In Connecticut, CAP and Connecticut Society of Pathologists (CSP) successfully thwarted legislation (HB 5476) in the State’s Public Health Committee that sought to repeal the state’s 2009 direct billing law (Public Act 09-232). Connecticut’s Attorney General Richard Blumenthal stood in agreement with the College and CSP stating in written testimony that patients “need the protections from spurious additional charges that are contained in Public Act 09-232.” Among other groups in opposition to the repeal effort were the Connecticut Hospital Association, Radiological Society of Connecticut, and American Society of Clinical Pathology.
In Washington State, CAP and Washington State Society of Pathologists advocated for the passage of direct billing legislation.
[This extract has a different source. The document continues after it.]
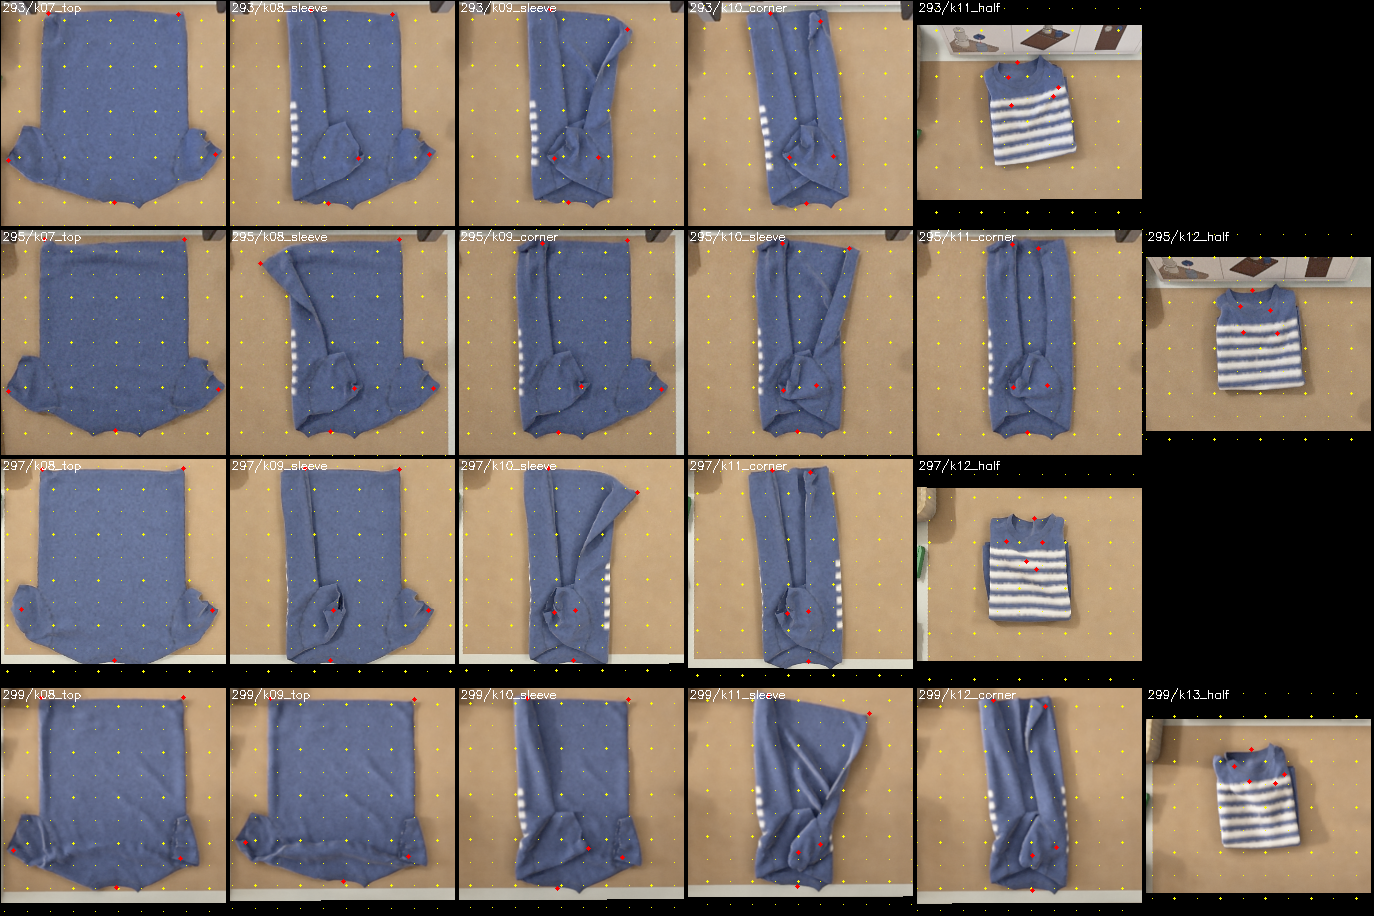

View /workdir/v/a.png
The bill passed out of the House and made it out of committee in the Senate, but failed to be brought to a floor vote before the 60-day session closed.
Obama’s Choice For CMS Chief: Donald Berwick, MD, MPP
It was announced last weekend that President Obama will nominate Donald Berwick, a Massachusetts pediatrician, to serve as the first permanent head of the Centers of Medicare and Medicaid Services since 2006.
A professor of pediatrics at Harvard Medical School, Berwick is best known in healthcare circles for founding and running the Institute for Health Care Improvement, a 19-year-old think tank focused on improving healthcare efficiency.
In that role, Berwick has been a blunt critic of the U.S. health care delivery system, declaring that it falls short of being the best in the world because of its inefficiencies and lack of information sharing.
A graduate of Harvard College and Harvard Medical School, served on the Advisory Commission on Consumer Protection and Quality in the Healthcare Industry under Bill Clinton, and he was appointed honorary Knight Commander of the Most Excellent Order of the British Empire—the highest award given to non-British citizens—for his work with the British National Health Service.
In a 2005 poll ranking the 100 most influential people in health care by Modern Healthcare magazine, Berwick ranked third, behind then-HHS Secretary Mike Leavitt and Microsoft’s Bill Gates, and ahead of President George Bush and the late Ted Kennedy.
While most public reaction to the nomination has been positive, it remains unclear whether Senate Republicans will expedite or delay Berwick’s Senate confirmation. Senator Tom Coburn (R-OK), has already voiced concern over Berwick’s stand on comparative effectiveness and the danger it might lead to rationing care.